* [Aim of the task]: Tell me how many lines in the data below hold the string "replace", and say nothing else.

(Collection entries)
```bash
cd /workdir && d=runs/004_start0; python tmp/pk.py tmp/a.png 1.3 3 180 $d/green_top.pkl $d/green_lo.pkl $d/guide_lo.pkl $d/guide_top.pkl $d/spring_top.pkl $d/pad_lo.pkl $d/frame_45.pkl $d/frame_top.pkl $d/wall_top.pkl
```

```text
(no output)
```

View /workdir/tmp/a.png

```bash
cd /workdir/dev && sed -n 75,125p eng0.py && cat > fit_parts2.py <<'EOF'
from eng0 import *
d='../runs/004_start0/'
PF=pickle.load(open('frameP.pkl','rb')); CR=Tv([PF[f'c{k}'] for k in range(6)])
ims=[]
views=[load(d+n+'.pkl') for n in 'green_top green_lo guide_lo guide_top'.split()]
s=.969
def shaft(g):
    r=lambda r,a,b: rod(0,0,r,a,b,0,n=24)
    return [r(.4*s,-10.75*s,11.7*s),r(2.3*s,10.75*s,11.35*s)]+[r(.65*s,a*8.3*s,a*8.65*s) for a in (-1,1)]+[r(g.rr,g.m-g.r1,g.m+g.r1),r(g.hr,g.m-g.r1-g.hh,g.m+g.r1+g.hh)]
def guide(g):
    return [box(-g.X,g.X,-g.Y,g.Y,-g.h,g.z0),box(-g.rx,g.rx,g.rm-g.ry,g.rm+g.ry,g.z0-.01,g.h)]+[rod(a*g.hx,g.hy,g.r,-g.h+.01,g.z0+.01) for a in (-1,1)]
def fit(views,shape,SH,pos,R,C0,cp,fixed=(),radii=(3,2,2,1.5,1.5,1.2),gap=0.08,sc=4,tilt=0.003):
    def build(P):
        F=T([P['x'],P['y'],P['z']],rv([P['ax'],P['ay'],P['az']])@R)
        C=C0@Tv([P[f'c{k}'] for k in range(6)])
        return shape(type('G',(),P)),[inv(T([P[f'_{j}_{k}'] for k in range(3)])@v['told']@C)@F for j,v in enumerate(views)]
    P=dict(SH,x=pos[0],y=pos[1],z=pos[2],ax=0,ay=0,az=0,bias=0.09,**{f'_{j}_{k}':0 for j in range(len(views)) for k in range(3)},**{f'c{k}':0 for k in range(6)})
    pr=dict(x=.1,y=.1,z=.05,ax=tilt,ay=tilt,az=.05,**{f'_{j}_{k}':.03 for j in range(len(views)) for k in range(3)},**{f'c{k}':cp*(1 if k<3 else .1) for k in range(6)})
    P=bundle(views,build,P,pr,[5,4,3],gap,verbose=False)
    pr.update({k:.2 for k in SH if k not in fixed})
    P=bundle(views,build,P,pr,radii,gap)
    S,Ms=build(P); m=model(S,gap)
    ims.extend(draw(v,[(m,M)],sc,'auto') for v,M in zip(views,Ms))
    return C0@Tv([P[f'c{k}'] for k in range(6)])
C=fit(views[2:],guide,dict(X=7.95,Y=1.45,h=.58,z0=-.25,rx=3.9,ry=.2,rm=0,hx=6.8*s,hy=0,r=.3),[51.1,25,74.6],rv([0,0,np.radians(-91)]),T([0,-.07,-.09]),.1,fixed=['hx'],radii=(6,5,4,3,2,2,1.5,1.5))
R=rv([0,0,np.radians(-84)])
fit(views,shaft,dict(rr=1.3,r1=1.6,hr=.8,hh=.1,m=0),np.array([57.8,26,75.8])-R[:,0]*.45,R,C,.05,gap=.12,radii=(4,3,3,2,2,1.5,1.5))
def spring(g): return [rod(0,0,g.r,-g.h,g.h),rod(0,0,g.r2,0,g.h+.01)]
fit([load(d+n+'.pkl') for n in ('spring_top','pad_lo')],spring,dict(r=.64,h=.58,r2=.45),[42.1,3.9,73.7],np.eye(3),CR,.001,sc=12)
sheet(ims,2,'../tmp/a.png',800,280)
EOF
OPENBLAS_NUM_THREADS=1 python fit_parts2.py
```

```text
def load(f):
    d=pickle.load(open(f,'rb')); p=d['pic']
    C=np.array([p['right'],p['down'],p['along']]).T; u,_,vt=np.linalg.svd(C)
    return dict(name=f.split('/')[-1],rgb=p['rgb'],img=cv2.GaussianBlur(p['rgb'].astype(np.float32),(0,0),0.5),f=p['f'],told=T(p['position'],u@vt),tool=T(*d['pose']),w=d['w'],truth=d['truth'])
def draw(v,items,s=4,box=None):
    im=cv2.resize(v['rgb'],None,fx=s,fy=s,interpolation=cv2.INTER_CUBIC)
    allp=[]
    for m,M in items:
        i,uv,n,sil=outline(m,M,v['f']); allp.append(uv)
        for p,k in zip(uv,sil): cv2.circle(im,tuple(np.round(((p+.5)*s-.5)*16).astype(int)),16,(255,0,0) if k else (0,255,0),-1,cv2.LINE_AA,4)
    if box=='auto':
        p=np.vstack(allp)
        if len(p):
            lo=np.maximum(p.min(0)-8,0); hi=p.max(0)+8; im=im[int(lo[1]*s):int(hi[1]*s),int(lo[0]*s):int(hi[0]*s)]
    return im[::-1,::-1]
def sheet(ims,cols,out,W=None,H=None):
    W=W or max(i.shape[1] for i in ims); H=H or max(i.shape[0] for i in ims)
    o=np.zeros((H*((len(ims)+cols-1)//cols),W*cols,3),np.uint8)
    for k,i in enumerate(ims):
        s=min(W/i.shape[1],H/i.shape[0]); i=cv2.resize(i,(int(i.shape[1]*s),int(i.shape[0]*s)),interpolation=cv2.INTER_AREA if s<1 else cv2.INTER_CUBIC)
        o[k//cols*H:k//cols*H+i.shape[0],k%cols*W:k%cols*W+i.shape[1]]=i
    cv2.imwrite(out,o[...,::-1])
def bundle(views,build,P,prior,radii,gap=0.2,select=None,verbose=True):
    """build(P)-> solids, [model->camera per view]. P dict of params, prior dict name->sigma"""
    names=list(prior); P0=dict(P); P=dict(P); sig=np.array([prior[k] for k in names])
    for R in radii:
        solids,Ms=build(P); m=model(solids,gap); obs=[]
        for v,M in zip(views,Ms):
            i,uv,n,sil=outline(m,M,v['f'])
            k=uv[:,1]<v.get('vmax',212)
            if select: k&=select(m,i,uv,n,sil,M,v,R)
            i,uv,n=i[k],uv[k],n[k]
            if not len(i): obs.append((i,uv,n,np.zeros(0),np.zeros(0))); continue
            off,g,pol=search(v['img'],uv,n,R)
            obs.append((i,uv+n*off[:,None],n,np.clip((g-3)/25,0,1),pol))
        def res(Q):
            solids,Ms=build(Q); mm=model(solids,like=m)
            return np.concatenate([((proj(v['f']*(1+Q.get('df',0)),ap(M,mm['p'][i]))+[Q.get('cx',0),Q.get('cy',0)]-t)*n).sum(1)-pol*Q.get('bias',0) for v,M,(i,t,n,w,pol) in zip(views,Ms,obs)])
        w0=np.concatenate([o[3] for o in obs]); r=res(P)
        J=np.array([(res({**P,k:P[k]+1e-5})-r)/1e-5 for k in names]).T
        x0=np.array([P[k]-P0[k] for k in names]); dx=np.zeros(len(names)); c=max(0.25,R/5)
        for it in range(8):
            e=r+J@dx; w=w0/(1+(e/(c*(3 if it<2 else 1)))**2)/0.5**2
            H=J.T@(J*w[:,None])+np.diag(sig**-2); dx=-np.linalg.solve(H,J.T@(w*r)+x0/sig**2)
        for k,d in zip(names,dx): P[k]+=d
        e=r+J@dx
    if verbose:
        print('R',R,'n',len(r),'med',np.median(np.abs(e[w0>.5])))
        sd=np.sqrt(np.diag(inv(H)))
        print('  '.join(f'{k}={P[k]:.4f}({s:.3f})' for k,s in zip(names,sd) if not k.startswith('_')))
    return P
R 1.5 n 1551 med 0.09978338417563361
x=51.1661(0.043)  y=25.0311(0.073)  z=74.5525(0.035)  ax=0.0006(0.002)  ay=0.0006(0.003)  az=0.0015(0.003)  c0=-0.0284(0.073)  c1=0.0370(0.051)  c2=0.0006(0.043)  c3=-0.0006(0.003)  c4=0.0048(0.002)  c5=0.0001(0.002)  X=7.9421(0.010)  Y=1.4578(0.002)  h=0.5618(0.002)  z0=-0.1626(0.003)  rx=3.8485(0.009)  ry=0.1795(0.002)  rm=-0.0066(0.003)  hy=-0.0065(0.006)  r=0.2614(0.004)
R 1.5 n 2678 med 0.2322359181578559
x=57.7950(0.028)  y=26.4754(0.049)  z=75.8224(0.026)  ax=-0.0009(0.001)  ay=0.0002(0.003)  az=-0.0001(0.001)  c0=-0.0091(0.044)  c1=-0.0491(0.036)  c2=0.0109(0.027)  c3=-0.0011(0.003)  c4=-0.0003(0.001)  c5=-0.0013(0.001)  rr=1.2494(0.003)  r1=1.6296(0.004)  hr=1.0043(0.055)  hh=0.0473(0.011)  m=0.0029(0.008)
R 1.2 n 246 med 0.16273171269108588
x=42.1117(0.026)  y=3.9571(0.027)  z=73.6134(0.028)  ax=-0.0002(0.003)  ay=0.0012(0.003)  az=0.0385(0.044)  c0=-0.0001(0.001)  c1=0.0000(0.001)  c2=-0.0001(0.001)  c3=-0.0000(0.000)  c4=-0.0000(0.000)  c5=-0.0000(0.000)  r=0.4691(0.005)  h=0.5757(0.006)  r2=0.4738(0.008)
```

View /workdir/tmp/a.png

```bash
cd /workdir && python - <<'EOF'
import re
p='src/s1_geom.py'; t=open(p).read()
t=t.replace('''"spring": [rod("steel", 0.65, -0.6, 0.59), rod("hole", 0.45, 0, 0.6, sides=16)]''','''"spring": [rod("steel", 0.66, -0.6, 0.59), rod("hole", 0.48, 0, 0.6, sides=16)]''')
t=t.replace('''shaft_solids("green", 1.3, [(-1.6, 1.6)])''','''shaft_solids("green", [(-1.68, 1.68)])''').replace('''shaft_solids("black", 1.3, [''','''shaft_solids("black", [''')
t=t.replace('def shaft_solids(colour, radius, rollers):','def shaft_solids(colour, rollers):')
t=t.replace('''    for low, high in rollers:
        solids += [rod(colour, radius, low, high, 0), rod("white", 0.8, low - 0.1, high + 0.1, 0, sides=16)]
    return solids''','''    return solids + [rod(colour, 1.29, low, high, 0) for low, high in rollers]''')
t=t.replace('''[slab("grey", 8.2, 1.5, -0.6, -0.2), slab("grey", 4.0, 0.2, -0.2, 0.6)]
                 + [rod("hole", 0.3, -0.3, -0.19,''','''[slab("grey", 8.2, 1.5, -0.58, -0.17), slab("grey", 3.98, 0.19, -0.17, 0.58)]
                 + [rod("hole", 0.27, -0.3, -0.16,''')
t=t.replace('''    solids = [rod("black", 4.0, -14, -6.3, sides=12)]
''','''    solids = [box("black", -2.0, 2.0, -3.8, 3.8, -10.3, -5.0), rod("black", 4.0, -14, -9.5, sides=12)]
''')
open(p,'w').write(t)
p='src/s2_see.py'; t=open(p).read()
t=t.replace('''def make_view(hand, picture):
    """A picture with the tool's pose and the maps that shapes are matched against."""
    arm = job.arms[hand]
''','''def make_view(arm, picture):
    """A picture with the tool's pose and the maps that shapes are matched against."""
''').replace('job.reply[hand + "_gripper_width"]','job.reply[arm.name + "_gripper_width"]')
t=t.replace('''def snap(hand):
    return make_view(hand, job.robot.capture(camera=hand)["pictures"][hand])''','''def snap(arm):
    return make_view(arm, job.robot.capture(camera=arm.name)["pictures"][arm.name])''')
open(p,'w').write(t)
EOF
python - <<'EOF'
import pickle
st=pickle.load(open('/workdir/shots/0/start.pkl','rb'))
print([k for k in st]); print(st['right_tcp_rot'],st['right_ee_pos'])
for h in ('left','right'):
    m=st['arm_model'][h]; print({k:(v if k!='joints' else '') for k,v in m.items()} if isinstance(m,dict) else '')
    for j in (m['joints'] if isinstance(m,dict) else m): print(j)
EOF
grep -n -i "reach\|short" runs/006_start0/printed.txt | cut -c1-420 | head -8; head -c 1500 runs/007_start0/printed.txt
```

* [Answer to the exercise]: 9